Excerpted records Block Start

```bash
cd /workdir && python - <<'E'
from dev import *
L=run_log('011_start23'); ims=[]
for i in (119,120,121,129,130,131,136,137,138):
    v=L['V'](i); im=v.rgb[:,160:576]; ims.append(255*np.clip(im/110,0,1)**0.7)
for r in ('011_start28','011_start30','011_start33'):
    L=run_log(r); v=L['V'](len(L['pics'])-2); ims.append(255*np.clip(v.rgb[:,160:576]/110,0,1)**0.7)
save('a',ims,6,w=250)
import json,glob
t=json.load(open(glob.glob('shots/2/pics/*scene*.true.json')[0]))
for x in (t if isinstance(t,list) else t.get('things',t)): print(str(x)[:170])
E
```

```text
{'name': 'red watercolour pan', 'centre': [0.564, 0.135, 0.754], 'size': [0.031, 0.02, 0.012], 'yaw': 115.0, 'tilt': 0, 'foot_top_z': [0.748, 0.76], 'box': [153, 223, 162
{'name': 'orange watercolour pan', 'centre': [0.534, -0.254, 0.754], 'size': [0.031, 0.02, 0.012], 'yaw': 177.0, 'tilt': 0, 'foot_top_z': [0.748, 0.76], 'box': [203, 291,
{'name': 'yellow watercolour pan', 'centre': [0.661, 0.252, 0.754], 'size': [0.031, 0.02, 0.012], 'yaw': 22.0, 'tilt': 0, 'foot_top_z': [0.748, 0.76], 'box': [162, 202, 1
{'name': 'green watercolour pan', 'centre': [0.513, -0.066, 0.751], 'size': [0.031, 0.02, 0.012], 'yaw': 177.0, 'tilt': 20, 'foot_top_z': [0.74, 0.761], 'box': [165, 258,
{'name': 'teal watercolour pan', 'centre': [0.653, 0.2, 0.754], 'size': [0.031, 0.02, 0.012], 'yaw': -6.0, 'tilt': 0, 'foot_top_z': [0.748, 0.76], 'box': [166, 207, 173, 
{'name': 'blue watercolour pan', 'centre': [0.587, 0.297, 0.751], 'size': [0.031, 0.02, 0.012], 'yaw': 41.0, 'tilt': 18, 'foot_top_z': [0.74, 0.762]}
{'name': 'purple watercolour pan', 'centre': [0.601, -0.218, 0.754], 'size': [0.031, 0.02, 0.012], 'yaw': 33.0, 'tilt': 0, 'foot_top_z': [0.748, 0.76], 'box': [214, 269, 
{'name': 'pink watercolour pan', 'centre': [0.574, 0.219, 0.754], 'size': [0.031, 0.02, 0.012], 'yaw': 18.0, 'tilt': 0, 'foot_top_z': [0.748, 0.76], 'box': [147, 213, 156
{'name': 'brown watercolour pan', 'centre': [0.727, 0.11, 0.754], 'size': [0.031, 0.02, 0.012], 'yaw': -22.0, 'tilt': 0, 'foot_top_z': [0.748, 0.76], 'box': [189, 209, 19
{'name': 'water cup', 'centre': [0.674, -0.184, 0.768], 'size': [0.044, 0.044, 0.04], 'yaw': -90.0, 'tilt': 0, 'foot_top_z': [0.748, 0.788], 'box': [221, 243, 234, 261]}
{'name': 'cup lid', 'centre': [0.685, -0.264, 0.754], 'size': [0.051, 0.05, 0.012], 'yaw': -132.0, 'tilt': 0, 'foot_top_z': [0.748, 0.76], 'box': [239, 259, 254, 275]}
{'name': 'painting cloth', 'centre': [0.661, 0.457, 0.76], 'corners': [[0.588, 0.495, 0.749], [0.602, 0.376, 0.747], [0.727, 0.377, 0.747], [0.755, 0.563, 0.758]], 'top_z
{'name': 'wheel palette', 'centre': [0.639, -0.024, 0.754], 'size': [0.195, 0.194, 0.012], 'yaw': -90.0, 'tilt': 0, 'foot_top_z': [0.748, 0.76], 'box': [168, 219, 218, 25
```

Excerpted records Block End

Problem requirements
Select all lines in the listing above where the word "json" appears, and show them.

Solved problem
import json,glob
t=json.load(open(glob.glob('shots/2/pics/*scene*.true.json')[0]))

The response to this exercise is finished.